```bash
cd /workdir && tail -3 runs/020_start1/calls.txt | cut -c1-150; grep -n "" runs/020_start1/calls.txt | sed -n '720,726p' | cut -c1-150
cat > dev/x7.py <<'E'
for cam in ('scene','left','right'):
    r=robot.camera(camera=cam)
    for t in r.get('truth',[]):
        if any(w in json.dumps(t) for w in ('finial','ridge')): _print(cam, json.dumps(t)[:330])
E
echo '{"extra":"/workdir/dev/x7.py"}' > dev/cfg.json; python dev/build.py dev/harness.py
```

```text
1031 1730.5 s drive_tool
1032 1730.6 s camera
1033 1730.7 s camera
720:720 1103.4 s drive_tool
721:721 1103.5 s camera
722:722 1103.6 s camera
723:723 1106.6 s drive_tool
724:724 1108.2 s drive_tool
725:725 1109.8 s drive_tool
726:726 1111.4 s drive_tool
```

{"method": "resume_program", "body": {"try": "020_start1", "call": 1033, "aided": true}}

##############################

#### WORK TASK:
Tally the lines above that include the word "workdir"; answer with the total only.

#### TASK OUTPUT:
2